Gujarat BoardEnglish MediumSTD 11 SciencePhysicsMechanical Properties of Fluids5 Marks
Question
A cylindrical vessel filled with water upto a height of 2m stands on a horizontal plane. The side wall of the vessel has a plugged circular hole touching the bottom. Find the minimum diameter of the hole so that the vessel begin to move on the floor, if the plug is removed.

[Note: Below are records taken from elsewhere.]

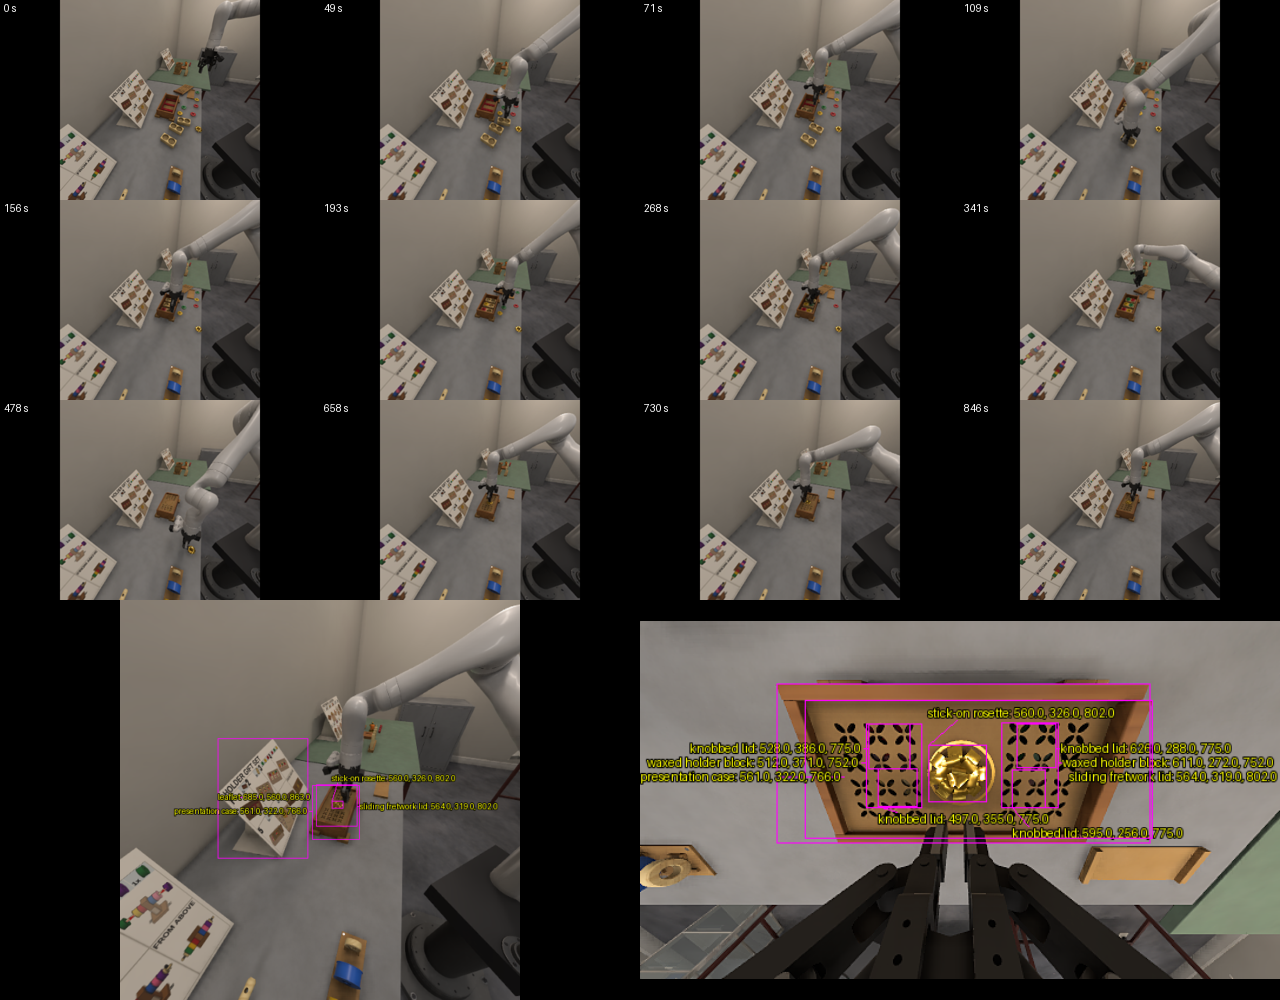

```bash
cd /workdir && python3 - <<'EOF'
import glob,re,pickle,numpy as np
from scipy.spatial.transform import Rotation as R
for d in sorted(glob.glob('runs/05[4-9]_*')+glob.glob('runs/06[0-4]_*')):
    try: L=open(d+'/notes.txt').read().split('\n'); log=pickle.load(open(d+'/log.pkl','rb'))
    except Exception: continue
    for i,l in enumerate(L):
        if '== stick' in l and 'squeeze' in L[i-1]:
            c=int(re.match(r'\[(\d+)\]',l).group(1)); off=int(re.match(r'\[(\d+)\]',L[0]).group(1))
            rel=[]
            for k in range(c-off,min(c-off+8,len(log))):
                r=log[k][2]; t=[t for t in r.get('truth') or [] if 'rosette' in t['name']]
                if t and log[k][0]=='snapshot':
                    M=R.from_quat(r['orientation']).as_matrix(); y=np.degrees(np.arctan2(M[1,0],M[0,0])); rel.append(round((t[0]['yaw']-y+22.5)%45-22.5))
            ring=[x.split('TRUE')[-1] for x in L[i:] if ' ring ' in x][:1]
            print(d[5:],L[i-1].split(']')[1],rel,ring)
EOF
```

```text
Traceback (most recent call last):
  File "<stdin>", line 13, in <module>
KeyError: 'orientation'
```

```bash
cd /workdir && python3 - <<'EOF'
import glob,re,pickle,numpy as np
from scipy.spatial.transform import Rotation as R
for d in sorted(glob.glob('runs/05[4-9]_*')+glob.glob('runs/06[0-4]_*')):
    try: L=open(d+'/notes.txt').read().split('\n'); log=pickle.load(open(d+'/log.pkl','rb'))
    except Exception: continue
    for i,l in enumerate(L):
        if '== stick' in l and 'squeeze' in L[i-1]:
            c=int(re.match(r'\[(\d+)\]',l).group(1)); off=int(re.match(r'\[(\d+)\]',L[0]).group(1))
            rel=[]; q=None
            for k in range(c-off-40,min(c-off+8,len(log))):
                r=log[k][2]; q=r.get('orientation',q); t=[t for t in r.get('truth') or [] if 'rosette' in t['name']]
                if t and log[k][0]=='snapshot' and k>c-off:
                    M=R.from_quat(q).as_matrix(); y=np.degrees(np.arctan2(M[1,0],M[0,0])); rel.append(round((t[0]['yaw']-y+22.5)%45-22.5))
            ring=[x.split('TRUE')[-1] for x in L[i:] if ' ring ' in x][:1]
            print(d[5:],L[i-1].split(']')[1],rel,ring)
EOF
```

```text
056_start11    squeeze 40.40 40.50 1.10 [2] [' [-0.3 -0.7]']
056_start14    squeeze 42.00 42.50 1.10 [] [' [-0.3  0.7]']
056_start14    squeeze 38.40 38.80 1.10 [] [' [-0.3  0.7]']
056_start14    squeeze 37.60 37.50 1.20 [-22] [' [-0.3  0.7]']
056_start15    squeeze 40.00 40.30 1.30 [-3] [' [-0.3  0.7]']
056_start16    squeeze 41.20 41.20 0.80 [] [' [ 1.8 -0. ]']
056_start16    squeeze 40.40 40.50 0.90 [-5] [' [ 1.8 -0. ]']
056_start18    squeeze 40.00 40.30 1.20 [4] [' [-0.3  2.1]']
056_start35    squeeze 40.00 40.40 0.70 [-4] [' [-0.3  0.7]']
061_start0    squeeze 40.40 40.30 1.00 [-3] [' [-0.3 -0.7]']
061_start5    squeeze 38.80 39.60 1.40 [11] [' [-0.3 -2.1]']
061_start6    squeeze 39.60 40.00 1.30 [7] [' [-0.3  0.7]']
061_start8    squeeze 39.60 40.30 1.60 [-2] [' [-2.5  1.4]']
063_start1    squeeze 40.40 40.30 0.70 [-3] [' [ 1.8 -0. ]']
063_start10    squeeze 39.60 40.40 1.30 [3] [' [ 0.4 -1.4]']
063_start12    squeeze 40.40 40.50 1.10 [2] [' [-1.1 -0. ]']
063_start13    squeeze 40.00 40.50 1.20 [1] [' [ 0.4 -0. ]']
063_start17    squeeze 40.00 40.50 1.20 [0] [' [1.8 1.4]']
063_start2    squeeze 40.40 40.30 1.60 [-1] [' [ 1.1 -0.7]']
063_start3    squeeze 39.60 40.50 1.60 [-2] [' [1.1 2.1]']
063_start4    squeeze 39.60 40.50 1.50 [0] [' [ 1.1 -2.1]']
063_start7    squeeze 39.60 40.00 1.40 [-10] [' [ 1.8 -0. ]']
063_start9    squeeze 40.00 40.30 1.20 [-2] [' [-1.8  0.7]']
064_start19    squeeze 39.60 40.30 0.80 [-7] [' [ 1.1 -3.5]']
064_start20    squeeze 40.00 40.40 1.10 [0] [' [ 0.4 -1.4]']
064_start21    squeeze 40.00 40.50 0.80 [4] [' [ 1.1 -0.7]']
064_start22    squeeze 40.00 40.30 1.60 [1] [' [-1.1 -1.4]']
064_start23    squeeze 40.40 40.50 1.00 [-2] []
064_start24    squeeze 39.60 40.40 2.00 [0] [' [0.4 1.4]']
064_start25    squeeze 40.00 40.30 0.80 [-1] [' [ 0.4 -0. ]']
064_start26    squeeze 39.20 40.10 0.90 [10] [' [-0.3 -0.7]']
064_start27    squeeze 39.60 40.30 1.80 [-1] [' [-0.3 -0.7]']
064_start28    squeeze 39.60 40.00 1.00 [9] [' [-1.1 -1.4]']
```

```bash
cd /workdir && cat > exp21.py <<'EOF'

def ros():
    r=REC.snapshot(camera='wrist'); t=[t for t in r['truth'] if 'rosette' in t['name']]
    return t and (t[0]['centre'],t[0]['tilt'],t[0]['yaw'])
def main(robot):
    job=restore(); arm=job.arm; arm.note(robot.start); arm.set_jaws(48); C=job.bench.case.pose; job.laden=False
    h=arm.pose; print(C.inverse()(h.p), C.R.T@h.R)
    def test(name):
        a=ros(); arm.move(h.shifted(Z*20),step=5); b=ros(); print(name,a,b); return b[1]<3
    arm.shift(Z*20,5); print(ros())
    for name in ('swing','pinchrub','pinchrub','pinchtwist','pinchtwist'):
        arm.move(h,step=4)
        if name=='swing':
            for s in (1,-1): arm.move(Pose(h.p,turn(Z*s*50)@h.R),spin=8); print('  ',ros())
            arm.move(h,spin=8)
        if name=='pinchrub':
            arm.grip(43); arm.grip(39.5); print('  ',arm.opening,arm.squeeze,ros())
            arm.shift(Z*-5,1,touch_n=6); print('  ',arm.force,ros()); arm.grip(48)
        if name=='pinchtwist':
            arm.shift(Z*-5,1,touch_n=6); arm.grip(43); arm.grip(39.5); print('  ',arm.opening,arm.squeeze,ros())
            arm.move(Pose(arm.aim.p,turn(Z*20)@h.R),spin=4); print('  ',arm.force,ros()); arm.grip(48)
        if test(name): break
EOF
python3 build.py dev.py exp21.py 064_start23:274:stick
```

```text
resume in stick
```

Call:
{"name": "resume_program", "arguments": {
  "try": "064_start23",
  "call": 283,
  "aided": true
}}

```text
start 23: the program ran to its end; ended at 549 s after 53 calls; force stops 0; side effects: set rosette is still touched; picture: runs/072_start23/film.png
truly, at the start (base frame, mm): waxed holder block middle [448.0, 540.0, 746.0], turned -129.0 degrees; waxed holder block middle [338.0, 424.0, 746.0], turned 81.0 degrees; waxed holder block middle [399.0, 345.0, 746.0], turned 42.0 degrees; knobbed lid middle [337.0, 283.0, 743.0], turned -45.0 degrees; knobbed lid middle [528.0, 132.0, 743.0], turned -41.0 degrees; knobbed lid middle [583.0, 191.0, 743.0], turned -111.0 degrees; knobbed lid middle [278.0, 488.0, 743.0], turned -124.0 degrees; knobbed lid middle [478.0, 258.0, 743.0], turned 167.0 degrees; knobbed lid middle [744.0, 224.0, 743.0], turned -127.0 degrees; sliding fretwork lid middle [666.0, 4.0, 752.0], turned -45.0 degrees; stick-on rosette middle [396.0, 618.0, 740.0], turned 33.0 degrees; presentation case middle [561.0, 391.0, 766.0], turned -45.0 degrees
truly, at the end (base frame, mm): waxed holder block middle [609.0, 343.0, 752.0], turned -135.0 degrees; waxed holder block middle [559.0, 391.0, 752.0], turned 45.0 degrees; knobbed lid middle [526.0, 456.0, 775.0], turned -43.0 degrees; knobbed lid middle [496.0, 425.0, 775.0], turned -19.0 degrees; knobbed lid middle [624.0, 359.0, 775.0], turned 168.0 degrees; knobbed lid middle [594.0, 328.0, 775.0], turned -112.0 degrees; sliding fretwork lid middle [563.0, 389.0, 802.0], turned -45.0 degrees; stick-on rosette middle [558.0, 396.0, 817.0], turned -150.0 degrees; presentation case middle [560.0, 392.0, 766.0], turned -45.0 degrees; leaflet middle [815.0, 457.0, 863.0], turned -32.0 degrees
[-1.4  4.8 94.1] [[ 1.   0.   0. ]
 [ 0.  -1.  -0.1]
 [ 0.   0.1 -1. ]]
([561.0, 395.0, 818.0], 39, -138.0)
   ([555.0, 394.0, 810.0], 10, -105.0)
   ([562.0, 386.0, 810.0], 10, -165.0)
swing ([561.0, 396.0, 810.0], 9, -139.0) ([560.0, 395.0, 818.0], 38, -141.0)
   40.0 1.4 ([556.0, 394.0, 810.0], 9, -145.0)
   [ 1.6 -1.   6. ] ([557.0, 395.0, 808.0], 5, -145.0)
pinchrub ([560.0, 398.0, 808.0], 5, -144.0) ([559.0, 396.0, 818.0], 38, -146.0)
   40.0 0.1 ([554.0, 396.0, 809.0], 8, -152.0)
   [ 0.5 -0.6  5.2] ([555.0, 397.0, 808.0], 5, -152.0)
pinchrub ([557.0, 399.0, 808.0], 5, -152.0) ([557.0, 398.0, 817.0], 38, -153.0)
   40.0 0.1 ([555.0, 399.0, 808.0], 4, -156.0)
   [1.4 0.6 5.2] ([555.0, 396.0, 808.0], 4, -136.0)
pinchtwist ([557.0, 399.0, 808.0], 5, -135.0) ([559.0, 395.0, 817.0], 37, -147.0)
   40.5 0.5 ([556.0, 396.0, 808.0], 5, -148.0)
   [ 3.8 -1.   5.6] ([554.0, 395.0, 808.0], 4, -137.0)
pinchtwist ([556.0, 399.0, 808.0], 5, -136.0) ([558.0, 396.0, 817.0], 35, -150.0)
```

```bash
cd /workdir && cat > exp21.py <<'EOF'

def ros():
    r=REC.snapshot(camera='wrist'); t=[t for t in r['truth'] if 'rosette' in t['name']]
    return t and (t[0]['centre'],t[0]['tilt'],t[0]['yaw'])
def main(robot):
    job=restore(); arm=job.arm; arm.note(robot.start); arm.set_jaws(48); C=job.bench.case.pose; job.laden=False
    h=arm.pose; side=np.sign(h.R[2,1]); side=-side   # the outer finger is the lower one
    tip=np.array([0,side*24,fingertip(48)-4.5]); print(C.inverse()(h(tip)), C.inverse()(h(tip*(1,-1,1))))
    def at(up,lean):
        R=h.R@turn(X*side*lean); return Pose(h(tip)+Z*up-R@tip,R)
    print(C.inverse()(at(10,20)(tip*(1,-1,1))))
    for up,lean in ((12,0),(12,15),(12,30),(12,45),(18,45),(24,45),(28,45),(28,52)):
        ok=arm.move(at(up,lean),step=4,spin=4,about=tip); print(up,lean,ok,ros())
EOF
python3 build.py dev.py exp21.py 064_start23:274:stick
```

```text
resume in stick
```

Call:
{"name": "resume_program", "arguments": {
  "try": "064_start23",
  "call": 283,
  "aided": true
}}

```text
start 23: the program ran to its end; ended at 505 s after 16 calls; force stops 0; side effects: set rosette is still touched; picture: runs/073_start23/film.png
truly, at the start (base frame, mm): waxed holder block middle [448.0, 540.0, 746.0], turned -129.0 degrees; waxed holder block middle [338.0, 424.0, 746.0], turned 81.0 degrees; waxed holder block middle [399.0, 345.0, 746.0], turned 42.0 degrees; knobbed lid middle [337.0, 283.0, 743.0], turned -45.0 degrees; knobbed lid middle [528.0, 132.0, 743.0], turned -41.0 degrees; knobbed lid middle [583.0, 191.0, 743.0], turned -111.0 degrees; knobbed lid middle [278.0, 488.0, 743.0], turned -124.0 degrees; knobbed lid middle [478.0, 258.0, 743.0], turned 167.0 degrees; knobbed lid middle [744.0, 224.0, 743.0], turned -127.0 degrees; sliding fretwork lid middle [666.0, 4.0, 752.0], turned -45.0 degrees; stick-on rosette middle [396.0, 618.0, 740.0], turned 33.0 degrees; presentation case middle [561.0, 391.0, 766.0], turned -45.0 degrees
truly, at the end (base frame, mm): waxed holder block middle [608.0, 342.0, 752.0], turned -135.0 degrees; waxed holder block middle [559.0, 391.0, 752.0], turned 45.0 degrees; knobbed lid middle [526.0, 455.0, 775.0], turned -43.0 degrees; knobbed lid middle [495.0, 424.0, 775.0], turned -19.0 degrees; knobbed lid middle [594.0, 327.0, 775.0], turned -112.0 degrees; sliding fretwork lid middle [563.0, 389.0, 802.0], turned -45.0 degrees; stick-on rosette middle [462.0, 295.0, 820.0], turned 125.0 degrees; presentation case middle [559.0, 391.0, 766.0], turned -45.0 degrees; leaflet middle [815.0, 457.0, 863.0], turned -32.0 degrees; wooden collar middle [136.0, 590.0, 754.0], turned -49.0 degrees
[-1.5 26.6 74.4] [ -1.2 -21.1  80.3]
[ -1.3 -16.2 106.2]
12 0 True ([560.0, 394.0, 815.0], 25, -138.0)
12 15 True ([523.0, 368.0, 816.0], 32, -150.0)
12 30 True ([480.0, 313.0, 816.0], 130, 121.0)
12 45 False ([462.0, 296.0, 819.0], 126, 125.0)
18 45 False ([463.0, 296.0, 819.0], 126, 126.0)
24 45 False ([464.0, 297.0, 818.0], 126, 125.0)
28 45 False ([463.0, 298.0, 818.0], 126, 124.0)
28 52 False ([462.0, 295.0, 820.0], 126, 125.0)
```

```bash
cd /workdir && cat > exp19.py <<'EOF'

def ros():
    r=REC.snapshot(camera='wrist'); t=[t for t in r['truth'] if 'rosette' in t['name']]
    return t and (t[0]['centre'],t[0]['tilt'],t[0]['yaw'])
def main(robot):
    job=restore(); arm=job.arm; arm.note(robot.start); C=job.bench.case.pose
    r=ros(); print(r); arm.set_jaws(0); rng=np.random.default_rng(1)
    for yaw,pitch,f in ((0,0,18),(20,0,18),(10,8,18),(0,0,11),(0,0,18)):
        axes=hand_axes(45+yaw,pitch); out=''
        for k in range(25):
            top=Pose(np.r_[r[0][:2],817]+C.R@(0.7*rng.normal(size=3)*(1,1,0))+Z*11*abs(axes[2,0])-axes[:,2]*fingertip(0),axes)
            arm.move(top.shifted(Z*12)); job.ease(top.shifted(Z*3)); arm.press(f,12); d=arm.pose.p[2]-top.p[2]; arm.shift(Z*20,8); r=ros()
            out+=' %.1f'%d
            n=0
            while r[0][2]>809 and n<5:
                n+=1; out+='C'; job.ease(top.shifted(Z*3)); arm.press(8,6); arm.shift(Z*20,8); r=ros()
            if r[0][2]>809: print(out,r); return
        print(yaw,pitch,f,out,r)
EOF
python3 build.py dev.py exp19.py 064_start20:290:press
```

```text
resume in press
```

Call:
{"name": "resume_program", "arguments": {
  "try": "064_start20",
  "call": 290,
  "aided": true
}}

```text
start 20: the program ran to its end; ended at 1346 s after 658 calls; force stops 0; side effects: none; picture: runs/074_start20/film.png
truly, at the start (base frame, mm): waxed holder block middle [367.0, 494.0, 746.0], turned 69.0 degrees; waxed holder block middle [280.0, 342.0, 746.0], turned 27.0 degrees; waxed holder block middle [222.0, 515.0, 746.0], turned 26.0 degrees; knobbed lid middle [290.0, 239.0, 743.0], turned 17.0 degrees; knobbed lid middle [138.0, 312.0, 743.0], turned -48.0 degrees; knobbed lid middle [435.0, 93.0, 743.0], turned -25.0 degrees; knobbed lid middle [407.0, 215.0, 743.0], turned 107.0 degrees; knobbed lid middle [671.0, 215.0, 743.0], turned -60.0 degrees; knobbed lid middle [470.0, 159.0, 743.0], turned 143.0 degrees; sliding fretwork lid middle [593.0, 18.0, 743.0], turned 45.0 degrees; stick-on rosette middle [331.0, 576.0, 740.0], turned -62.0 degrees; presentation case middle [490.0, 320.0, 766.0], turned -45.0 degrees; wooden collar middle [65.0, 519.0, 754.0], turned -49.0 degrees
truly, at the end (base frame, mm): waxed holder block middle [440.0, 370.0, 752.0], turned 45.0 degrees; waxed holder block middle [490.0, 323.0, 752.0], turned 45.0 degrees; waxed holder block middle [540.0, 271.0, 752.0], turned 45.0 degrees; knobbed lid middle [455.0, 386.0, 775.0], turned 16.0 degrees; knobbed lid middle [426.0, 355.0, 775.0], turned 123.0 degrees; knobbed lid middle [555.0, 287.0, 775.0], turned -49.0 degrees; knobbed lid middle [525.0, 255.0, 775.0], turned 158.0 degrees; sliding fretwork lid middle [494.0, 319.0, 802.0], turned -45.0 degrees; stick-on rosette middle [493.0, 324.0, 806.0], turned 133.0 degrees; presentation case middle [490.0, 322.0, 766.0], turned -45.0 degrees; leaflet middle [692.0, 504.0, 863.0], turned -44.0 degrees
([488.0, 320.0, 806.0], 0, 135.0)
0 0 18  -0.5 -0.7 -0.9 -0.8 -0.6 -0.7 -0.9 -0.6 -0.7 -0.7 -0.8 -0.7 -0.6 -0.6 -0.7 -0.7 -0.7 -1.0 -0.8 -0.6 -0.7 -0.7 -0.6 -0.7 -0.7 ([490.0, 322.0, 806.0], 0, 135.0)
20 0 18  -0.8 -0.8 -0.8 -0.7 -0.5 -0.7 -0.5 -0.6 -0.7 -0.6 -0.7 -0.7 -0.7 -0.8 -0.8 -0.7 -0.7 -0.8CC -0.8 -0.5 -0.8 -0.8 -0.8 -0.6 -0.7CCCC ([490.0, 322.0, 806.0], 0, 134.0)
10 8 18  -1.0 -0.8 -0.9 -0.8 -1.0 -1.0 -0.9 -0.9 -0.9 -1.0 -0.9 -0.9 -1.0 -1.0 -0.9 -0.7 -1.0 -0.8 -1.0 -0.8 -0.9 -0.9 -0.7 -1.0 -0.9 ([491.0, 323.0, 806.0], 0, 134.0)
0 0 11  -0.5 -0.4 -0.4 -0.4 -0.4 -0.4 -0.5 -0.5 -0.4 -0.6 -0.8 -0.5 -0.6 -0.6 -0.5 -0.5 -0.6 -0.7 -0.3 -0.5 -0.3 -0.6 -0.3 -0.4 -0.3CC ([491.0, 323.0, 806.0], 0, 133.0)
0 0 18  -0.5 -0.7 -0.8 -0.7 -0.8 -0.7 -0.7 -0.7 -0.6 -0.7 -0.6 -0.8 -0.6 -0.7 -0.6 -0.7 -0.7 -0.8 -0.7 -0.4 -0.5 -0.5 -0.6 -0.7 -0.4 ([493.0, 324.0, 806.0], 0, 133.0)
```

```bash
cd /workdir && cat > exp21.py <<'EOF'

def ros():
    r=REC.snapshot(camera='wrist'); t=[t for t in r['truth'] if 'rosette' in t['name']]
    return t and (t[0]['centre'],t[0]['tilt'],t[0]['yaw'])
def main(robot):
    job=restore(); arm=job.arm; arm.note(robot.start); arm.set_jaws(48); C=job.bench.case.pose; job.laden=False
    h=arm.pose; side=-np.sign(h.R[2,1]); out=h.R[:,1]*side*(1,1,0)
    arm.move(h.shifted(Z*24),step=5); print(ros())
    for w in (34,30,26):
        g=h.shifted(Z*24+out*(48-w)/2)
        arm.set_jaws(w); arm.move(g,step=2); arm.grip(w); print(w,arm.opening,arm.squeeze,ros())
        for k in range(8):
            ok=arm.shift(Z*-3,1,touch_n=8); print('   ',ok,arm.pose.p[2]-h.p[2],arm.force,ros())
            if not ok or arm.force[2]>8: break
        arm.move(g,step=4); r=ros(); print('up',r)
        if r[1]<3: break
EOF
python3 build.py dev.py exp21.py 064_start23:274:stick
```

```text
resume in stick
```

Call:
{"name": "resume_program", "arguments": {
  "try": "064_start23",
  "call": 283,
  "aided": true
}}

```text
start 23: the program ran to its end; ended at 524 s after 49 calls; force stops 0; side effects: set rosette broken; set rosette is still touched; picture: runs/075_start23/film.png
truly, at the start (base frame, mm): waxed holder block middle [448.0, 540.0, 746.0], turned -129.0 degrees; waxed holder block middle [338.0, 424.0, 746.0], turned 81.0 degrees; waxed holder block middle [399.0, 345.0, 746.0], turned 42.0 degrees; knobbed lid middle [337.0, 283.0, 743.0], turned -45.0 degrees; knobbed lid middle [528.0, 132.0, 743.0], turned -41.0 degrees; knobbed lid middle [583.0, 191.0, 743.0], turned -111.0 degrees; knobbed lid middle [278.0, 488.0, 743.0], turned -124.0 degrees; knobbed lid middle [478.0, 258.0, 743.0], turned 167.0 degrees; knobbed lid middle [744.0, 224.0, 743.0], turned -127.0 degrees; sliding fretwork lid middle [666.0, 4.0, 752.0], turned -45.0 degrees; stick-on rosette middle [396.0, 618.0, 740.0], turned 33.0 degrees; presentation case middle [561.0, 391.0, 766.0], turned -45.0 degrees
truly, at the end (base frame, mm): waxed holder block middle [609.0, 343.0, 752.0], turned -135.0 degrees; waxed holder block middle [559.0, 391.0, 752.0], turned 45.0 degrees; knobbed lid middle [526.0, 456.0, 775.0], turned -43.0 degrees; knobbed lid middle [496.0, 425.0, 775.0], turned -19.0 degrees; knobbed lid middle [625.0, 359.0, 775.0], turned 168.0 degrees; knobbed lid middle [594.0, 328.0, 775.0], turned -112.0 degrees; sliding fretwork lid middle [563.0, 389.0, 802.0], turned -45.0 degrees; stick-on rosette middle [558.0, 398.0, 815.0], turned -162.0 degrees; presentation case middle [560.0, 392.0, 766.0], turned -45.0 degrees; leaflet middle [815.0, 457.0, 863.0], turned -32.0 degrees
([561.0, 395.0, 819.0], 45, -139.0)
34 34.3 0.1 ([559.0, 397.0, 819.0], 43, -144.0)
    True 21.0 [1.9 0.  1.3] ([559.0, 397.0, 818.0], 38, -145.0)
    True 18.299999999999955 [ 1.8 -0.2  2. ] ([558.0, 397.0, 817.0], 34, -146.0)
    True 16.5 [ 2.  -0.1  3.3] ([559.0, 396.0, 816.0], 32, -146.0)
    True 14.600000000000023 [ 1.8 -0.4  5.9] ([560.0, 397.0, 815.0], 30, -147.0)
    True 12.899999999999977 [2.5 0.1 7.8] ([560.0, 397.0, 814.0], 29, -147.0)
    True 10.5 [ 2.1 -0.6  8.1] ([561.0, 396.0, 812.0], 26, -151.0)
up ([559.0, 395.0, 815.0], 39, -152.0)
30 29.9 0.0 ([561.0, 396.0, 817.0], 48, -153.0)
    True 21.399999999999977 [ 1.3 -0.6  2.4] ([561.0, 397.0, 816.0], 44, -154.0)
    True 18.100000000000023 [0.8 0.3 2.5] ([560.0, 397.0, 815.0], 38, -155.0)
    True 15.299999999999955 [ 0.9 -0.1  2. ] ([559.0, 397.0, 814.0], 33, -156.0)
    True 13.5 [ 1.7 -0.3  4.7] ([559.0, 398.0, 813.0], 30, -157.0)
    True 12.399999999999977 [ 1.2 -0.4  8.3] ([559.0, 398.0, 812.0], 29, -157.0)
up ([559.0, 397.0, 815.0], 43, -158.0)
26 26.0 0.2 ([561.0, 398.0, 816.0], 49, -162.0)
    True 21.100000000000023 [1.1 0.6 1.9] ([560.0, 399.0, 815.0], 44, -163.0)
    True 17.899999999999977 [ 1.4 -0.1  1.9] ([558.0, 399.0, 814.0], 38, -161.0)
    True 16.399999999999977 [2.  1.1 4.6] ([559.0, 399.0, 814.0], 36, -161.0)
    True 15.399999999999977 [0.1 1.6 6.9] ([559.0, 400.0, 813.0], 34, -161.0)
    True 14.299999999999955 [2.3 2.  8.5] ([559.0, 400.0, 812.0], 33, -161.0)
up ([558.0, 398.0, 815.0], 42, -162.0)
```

The coefficient of friction between the bottom of the vessel and the plane is 0.4 and total mass of water plus vessel is 100kg.

Answer

Velocity of efflux through the hole, $\text{v}=\sqrt{2\text{gh}}$$\because$ Distance moved by water in one second $\text{v}=\sqrt{2\text{gh}}$
$\therefore$ Rate of the momentum $=\Big(\rho\text{A}\sqrt{2\text{gh}}\Big)\Big(\sqrt{2\text{gh}}\Big)=2\text{ghA}\rho$
According to Newton's second law of motion, Force due to the velocity of efflux $=2\text{ghA}\rho$ Now, according to Newton's third law of motion, Force on the vessel = Rate of the momentum Force on the vessel $=\text{2ghA}\rho$ The vessel will move, if force on the vessel = force of friction$2\text{gh}\text{A}\rho=\mu\text{Mg}$
$\text{A}=\frac{\mu\text{m}}{2\text{h}\rho}=\frac{0.4\times100}{2\times2\times1000}=\frac{1}{100}$
Since, the hole is circular$\text{A}=\pi\text{r}^2=\frac{\pi\text{D}^2}{\text{4}}$
$\therefore\text{D}=\sqrt{\frac{4\text{A}}{\pi}}=\sqrt{\frac{4\times1}{100\times3.14}}=0.113\text{m}$
So, diameter of a hole D = 0.113m.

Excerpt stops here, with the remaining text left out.